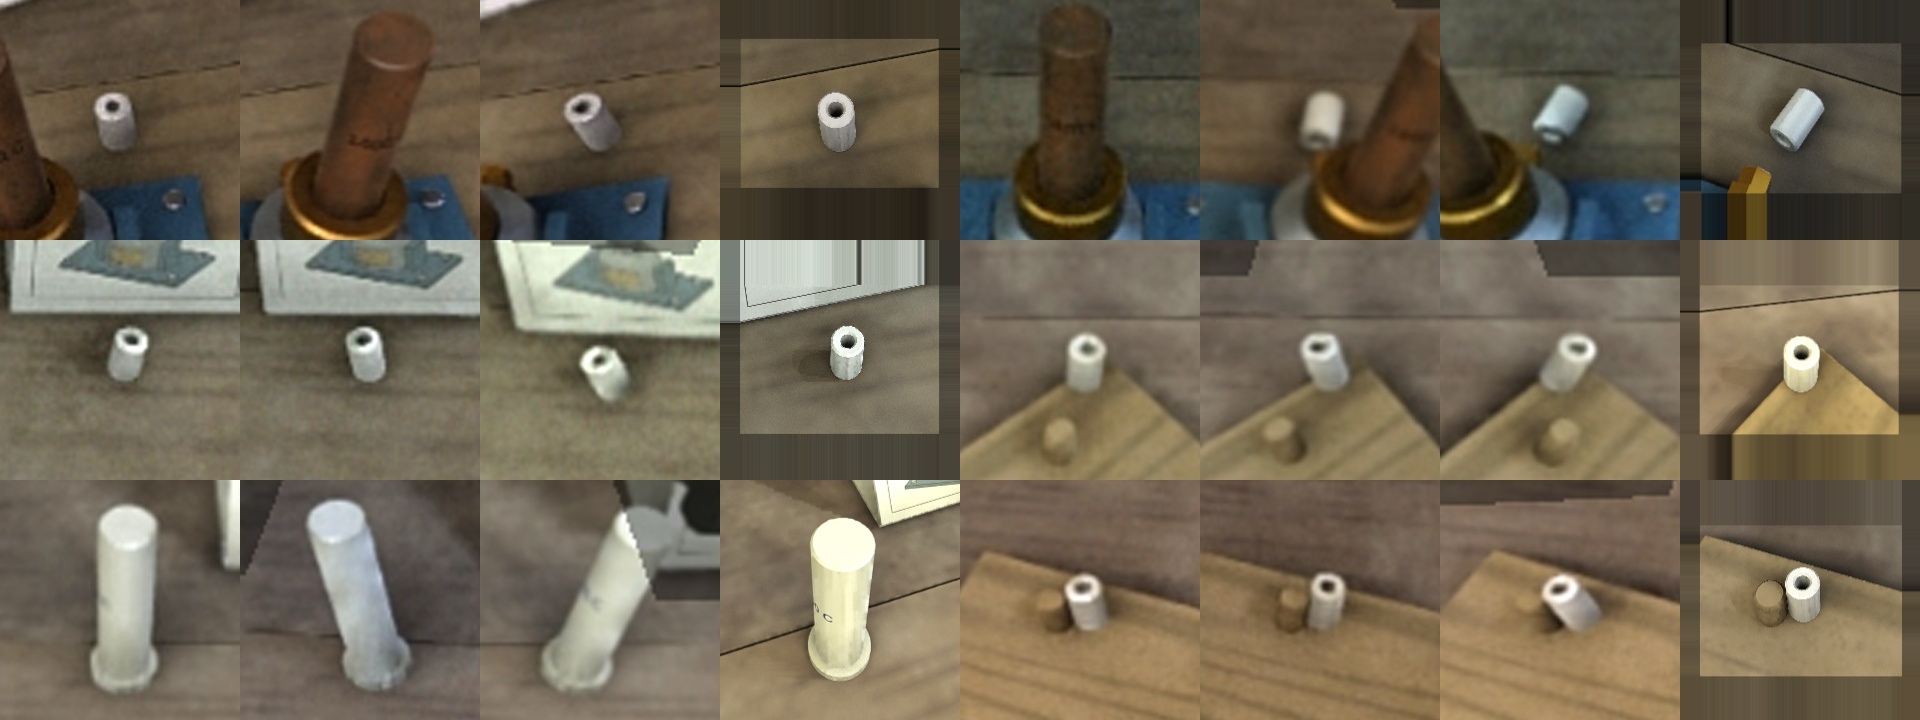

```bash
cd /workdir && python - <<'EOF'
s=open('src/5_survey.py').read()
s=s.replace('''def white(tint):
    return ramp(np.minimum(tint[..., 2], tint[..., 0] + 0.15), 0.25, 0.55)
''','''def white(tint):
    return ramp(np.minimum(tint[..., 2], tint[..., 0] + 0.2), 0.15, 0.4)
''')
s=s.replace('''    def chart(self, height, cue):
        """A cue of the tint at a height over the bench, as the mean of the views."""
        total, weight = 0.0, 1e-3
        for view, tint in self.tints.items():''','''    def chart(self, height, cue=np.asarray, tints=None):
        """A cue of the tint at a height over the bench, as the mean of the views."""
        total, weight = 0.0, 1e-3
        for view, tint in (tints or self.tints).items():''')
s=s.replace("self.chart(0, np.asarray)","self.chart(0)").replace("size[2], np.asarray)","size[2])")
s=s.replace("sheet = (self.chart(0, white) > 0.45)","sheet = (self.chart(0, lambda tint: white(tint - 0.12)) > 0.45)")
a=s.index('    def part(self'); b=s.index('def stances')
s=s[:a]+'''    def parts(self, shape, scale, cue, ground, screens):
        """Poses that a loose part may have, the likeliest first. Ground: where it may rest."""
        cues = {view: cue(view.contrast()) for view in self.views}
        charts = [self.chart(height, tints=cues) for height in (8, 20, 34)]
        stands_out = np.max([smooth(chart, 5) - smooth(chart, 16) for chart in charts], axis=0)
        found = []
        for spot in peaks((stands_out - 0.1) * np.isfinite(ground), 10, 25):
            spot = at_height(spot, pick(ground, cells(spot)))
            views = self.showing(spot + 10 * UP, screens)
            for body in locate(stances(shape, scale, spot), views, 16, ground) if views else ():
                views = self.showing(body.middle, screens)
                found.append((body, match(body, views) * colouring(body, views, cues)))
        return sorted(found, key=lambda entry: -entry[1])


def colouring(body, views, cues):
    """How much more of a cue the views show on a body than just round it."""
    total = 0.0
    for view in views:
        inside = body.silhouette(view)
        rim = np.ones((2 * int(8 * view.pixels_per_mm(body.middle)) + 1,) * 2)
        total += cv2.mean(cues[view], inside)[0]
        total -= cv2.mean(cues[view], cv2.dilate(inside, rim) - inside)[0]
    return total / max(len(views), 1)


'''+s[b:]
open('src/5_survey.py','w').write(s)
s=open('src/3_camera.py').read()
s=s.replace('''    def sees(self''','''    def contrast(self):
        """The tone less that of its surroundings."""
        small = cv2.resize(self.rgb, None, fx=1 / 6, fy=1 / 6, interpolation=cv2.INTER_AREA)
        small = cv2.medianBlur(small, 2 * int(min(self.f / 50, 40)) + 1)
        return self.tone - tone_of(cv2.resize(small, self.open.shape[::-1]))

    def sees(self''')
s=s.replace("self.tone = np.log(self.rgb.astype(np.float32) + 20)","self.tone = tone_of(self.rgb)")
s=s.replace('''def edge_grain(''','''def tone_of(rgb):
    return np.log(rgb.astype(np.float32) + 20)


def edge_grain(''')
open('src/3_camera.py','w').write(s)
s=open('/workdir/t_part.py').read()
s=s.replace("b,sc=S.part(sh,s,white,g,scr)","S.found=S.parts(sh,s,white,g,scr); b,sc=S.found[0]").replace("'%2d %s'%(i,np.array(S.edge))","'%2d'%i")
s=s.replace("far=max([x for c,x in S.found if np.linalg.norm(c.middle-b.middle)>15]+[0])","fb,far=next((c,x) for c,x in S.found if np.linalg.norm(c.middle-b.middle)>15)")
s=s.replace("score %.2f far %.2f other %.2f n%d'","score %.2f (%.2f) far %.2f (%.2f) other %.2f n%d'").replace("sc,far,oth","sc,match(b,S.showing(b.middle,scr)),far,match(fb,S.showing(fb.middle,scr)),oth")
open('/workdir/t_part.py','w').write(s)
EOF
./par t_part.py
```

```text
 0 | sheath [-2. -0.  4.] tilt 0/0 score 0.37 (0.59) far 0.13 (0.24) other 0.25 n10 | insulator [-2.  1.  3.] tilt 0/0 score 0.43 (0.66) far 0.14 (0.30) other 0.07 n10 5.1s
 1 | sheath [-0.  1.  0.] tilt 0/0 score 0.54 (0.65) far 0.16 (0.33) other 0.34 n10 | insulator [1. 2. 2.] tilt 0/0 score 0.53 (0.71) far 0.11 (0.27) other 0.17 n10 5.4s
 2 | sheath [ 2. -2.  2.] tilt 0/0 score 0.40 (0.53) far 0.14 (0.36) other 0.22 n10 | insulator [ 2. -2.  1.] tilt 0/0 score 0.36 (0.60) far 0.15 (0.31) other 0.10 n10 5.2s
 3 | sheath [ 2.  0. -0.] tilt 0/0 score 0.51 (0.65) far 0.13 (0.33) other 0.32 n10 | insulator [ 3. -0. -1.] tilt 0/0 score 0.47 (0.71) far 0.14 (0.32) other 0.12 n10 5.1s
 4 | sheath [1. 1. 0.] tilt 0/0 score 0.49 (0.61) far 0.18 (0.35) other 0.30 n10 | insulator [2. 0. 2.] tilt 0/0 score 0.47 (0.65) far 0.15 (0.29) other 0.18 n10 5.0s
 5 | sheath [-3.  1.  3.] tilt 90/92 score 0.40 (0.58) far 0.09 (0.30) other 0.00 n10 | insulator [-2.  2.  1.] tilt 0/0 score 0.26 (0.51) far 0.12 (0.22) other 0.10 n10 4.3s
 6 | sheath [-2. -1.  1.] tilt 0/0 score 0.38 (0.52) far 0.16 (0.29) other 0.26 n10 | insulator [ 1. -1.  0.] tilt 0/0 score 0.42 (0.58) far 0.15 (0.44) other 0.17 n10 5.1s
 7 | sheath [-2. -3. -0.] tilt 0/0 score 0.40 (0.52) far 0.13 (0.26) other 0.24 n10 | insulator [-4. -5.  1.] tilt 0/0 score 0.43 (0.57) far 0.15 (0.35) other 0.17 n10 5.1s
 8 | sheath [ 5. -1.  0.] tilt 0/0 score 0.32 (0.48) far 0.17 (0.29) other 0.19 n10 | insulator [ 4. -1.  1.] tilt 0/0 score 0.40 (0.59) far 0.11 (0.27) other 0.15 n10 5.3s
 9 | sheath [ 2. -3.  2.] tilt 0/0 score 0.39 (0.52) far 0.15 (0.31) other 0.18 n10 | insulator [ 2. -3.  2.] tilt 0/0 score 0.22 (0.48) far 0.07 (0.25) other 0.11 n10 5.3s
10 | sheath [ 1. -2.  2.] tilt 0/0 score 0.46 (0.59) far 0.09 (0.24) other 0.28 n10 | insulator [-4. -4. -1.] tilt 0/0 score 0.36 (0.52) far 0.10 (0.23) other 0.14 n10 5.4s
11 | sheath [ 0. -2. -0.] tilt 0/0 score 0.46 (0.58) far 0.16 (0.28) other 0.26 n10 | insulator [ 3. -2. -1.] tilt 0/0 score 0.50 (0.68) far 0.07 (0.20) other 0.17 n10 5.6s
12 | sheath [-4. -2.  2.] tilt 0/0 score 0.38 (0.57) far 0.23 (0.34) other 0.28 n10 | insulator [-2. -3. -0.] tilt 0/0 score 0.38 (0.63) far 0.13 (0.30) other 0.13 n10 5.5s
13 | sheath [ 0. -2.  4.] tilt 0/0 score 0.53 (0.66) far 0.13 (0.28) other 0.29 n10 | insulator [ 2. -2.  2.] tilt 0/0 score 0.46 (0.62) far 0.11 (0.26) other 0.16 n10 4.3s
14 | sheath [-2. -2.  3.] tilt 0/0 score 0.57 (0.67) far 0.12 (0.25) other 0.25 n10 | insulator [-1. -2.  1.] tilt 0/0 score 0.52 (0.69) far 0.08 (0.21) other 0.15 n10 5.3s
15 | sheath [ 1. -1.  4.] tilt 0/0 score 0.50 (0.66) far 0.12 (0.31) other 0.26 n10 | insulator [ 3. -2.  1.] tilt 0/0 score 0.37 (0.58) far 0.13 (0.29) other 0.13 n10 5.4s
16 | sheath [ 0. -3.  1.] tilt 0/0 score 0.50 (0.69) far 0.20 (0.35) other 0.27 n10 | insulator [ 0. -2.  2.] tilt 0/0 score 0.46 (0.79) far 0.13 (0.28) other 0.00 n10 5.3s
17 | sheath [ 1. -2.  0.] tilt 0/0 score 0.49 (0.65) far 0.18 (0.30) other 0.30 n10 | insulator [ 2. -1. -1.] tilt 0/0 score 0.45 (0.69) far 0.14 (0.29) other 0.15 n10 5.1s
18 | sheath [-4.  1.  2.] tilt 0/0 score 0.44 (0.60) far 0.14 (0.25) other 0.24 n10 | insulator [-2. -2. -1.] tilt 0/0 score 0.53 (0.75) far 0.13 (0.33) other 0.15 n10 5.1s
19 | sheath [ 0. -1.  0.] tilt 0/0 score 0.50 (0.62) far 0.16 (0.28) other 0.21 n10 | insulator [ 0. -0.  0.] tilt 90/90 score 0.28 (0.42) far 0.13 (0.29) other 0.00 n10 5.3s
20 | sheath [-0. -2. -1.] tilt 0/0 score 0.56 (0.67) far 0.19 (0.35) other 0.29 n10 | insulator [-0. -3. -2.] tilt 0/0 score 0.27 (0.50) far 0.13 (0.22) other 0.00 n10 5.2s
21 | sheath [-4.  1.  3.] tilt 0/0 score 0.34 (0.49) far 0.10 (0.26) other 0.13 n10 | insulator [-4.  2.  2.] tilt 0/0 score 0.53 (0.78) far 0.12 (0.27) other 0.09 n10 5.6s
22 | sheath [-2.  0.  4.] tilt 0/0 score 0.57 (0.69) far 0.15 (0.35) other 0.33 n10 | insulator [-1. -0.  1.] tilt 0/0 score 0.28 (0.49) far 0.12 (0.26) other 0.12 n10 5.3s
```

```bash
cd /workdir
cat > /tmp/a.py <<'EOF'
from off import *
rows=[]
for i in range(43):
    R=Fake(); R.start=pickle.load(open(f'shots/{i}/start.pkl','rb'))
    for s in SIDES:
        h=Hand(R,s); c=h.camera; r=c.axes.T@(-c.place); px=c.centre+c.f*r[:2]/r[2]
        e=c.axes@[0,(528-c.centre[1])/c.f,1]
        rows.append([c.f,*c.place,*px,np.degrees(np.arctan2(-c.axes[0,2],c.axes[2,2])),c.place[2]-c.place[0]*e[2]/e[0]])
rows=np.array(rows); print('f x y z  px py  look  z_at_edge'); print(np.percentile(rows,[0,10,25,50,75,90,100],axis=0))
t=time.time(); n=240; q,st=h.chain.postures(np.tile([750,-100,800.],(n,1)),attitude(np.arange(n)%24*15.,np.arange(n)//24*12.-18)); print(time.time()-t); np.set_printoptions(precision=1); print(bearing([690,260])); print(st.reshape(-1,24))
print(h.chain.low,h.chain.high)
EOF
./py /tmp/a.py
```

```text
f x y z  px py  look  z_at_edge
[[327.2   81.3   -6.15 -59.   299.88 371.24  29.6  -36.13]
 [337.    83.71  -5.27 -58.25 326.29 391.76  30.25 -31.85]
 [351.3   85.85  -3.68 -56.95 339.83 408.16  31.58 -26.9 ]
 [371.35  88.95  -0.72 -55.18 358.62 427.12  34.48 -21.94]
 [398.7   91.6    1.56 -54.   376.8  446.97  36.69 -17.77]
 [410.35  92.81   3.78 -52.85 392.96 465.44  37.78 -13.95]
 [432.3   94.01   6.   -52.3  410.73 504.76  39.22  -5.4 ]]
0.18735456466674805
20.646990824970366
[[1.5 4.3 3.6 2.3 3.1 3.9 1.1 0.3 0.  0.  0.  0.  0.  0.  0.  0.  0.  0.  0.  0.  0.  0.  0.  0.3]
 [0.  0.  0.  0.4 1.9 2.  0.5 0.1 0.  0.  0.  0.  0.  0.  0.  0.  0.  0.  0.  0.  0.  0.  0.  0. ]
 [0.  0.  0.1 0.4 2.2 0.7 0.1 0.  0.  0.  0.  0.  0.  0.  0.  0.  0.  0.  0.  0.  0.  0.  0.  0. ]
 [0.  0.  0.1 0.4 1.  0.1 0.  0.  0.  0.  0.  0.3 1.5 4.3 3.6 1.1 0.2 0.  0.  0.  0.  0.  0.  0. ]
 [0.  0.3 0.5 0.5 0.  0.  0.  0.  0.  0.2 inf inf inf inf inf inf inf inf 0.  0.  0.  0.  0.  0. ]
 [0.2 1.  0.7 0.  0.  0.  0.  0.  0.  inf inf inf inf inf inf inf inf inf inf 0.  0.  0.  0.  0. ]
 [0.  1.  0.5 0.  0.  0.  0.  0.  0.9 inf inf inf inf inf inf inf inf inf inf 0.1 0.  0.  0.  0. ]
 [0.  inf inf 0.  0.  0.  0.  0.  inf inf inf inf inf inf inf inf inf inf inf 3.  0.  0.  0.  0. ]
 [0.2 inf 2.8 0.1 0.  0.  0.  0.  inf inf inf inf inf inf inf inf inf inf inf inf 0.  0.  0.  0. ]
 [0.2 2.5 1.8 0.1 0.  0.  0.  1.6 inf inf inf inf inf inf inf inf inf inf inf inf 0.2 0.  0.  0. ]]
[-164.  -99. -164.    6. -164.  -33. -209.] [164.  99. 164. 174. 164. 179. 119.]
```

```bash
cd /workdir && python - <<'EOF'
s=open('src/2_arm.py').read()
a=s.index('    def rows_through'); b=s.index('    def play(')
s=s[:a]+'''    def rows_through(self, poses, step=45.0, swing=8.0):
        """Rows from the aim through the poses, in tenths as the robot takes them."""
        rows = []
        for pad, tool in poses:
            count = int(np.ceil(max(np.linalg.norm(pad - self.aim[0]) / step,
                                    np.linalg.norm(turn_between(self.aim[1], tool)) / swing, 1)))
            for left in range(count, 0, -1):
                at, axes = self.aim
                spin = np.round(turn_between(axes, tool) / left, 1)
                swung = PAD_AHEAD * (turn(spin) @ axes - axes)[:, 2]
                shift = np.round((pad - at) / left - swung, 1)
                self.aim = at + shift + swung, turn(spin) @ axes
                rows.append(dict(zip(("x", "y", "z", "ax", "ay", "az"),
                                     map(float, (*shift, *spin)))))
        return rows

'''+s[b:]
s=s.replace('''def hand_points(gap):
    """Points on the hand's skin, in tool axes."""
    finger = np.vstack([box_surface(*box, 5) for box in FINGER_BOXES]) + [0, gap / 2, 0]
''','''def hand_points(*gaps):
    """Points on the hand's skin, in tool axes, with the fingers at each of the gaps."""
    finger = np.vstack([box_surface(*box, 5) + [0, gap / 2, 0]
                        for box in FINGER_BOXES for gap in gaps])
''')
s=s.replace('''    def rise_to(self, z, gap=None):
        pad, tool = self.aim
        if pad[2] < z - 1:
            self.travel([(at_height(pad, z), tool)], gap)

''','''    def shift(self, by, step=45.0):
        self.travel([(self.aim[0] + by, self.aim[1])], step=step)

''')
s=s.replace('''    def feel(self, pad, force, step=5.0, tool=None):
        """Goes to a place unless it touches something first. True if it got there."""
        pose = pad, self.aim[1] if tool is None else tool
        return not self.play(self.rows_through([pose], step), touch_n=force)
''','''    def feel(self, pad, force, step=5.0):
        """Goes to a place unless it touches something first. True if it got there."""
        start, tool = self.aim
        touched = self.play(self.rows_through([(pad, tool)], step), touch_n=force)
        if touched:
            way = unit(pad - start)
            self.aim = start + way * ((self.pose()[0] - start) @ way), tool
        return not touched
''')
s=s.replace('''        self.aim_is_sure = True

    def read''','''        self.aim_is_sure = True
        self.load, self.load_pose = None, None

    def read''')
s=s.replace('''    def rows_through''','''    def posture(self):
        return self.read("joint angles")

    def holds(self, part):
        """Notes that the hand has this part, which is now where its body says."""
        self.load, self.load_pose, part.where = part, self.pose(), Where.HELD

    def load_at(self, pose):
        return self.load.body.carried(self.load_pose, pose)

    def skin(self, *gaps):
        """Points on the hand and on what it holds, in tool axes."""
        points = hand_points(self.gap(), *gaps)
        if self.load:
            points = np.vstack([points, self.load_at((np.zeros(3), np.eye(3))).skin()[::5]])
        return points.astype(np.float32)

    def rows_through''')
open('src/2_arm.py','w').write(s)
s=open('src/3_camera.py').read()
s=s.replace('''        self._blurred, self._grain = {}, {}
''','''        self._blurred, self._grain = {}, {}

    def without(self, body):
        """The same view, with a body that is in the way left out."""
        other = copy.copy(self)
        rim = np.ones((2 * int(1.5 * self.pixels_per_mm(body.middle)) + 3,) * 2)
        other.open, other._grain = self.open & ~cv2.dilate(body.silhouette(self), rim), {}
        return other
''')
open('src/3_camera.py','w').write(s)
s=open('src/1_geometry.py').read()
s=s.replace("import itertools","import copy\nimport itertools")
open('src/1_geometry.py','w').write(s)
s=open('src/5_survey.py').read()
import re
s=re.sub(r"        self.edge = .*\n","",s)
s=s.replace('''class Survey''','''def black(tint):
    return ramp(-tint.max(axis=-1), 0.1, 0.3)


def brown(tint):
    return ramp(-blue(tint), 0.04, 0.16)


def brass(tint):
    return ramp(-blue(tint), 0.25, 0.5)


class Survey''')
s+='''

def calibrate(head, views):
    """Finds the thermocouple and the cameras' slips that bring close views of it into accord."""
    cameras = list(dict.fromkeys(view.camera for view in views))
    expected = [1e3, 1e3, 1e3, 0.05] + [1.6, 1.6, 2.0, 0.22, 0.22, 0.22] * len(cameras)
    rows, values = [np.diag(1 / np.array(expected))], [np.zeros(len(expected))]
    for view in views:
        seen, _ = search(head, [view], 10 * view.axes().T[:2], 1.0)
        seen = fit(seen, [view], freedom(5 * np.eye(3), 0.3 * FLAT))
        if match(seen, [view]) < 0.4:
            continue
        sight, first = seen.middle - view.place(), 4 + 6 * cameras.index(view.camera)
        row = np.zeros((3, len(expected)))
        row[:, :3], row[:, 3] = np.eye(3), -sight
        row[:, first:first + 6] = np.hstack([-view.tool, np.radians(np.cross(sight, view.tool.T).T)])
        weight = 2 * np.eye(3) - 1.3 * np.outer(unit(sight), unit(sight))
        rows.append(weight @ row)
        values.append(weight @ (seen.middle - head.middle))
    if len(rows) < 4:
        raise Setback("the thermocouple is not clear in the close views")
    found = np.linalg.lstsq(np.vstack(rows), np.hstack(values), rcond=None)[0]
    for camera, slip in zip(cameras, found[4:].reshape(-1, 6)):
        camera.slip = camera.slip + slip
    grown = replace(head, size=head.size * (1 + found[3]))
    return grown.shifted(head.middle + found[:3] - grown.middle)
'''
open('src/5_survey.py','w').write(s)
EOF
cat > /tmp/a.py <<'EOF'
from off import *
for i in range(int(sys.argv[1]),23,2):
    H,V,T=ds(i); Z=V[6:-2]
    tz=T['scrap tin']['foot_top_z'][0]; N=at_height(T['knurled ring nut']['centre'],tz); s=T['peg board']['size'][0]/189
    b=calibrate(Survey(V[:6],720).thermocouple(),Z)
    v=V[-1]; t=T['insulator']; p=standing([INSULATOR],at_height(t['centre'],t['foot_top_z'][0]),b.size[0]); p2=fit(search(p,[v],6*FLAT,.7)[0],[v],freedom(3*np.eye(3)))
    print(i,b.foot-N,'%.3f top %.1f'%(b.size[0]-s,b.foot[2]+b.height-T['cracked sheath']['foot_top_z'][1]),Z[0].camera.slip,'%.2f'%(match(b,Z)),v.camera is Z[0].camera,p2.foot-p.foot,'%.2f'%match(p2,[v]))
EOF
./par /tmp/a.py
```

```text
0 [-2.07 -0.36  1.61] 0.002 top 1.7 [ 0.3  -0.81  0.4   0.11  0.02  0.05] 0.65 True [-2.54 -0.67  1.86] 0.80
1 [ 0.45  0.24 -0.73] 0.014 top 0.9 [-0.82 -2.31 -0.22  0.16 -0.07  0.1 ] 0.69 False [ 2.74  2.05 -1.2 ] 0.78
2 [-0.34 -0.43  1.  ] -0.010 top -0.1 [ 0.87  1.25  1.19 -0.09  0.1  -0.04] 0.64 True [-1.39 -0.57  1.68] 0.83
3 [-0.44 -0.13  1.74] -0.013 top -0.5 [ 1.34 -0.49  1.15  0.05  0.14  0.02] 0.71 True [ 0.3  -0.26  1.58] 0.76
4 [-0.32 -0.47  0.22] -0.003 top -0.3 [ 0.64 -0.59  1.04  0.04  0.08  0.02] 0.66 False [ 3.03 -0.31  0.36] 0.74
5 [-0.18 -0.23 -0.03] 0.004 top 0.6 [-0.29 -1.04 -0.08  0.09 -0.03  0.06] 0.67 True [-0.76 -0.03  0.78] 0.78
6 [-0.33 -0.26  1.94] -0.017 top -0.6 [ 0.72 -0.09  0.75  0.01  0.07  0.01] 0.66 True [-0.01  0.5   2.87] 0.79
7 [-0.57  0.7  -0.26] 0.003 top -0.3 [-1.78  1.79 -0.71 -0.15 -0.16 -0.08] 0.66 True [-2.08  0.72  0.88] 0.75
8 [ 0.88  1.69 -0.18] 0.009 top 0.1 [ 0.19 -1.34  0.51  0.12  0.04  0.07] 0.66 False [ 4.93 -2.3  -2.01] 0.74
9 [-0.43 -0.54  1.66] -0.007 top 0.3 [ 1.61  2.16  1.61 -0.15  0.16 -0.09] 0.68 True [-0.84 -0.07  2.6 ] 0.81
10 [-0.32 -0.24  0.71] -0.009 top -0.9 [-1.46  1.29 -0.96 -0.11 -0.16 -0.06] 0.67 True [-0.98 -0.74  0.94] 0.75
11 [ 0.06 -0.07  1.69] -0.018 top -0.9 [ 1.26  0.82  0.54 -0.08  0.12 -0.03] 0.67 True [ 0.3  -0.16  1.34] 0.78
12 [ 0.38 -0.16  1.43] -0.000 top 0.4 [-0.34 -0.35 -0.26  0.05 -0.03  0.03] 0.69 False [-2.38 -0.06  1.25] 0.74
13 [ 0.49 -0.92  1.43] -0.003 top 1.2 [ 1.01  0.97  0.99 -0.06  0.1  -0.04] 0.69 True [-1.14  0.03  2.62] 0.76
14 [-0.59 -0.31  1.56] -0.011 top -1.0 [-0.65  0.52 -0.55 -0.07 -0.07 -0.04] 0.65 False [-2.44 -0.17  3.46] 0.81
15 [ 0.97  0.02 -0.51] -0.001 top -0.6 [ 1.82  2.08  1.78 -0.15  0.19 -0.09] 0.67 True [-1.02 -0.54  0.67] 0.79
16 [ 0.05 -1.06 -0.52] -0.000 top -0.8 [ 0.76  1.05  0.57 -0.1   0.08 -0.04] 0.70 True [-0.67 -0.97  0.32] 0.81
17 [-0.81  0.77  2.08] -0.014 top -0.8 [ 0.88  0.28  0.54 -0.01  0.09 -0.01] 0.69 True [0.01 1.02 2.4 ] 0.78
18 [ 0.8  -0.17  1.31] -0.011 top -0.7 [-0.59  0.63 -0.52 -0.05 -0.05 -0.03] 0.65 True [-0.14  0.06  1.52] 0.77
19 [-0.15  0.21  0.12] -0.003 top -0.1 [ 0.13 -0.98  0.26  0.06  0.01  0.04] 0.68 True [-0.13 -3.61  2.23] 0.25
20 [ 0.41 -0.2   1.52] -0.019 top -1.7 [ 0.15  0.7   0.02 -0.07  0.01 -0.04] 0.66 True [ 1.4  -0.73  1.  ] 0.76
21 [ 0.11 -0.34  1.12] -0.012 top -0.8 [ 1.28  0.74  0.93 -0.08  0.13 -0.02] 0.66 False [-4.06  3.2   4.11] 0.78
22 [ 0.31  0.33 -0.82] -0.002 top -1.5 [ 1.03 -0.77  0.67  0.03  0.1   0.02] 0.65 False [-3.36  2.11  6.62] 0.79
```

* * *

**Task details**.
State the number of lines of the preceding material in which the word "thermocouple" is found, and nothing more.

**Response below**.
3